The TBE Story

The year was 1927.

Thirteen Poughkeepsie families had been worshipping
together for several years. Not comfortable in either the Orthodox or Reform congregations already available in the city, they decided the time was right to found their own congregation. As early as 1925, they held their own High Holy Day services in a building owned by Mr. I.H. Spitz. This Fallkill Building was on the corner of Main and Washington Streets. In October, 1927. They decided to purchase their own building from the Society of Friends. If you drive down Montgomery Street, you can see that original building at 110-112 Montgomery St.
The synagogue formally opened its doors in 1928. In 1930, the synagogue acquired the Temple Beth El cemetery on Route 44.

Long time residents of Poughkeepsie will recognize some of the names of the founders: Albert, Braw, Fleishman, Goldstein, Katz, Klein, Lass, Perlmutter, Rosen, Spitz, Tofel. Major R. Rosen was elected the first president of Temple Beth El.

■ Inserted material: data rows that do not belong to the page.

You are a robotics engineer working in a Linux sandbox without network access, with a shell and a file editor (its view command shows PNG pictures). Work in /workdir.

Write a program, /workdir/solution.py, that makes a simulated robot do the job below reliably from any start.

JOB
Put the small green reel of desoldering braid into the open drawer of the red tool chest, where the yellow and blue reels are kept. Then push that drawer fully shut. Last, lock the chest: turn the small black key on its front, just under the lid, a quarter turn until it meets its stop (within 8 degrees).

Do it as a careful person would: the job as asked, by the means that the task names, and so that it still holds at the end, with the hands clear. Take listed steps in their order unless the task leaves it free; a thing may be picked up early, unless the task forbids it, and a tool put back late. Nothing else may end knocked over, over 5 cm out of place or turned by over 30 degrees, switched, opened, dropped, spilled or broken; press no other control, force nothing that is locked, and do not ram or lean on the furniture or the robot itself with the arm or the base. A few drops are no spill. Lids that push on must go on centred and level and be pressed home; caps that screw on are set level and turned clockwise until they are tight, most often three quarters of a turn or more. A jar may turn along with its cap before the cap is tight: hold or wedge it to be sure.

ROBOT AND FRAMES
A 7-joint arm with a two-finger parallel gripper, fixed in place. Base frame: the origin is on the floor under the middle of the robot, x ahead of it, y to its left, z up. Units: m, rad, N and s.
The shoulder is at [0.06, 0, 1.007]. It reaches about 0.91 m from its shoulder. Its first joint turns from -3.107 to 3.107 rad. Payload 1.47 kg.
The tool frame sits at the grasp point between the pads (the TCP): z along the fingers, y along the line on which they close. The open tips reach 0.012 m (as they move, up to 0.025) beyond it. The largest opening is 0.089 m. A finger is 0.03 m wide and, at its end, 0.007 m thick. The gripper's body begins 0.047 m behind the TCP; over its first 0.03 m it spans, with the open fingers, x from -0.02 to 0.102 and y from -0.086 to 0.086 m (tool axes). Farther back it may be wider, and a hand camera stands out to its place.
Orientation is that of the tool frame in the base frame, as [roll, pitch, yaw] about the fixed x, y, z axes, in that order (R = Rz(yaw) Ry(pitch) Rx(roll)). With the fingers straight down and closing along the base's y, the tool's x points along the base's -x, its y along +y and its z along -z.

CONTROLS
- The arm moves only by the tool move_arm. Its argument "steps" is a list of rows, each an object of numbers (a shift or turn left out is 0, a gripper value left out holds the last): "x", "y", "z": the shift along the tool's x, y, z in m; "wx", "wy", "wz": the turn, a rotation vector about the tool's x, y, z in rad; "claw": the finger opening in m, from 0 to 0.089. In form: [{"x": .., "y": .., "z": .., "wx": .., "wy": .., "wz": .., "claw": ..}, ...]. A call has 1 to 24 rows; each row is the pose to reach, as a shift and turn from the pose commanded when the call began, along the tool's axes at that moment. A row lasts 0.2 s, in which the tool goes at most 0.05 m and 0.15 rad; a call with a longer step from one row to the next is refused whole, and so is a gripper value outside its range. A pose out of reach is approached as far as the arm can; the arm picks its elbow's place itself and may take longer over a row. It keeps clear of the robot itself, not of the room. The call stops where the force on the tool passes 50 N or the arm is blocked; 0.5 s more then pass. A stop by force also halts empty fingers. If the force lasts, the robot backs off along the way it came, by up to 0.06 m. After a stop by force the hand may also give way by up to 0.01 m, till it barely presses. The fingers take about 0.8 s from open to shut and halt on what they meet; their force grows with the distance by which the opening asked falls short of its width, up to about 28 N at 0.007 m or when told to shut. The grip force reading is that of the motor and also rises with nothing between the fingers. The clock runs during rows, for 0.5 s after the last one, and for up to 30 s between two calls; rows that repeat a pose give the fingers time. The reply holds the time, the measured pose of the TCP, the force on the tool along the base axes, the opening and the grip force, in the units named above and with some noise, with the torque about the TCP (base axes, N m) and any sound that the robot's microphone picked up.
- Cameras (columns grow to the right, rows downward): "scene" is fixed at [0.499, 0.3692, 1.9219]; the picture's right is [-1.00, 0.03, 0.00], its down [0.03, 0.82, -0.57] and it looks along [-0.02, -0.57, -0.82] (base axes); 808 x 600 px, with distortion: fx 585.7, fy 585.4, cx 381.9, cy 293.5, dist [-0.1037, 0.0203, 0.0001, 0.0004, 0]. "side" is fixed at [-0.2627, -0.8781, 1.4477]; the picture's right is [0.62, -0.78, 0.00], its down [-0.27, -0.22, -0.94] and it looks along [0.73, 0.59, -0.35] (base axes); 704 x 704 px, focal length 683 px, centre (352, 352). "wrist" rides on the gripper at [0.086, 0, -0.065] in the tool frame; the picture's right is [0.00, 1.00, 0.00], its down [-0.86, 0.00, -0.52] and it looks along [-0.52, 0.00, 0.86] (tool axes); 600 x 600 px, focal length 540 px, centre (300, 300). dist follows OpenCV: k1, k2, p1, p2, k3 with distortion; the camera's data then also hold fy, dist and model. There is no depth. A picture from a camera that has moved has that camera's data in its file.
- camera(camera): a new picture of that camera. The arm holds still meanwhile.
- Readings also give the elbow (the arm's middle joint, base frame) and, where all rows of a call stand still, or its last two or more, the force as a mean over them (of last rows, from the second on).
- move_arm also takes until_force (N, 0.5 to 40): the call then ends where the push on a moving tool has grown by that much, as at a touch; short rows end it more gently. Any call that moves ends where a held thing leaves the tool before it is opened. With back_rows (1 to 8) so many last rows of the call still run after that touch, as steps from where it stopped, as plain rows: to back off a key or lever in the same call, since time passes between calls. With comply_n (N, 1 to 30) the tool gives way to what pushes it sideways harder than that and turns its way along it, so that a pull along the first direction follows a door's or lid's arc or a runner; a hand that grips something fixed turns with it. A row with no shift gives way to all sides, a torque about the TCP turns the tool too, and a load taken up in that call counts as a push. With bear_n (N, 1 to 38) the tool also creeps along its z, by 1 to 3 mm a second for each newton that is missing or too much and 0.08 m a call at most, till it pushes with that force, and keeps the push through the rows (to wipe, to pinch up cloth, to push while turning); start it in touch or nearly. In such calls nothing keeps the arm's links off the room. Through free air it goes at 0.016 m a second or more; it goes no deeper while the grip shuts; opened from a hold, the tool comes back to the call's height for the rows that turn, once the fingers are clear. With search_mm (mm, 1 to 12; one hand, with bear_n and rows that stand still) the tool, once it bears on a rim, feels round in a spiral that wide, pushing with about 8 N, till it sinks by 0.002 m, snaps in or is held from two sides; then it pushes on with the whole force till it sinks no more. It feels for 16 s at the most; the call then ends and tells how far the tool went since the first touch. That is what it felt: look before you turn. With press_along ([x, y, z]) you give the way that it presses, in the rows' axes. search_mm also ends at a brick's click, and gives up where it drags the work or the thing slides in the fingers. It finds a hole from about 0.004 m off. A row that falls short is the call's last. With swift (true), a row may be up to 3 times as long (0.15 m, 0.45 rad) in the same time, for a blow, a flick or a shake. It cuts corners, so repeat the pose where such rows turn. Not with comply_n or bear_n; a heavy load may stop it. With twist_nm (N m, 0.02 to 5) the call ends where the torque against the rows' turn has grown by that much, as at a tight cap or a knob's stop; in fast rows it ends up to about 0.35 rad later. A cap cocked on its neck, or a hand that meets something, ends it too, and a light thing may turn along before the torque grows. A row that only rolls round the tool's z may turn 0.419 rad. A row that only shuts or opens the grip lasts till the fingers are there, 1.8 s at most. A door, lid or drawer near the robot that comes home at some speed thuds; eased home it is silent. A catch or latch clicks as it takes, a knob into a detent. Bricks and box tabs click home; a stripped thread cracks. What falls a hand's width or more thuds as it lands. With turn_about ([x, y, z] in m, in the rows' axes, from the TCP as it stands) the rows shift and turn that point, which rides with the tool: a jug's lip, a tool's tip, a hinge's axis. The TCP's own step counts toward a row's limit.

Rabbi Haselkorn, former rabbi of Vassar Temple, served as Rabbi from 1935 until he entered the service n 1942. He was followed by Rabbi Holzer who served until 1946. From the beginning , Samuel Pressman volunteered as Cantor until his death in 1953.

Then in 1946, the growing congregation took a chance on a young rabbi who had recently immigrated to NYC from Germany. He, his wife Lilli and their young child Miriam arrived in Poughkeepsie and eagerly embraced their new home and community. And the community embraced this charismatic, loving and dedicated couple as well. For over 40 years, Rabbi Zimet oversaw this community as it grew from 75 families to 350 families while on Montgomery Street and from 1959 to over 800 families in our present home on 118 South Grand Avenue.
Lilli started a High Holiday Choir and a Youth Choir and ran the the religious school until the late 1980’s. As an early childhood educator, Lilli also taught nursery school for many years. During this period of growth, Sidney Rabinowitz became the first professional cantor at Temple Beth El and in 1967, Cantor Joseph Wieselman started his more than 20 year tenure as congregational cantor.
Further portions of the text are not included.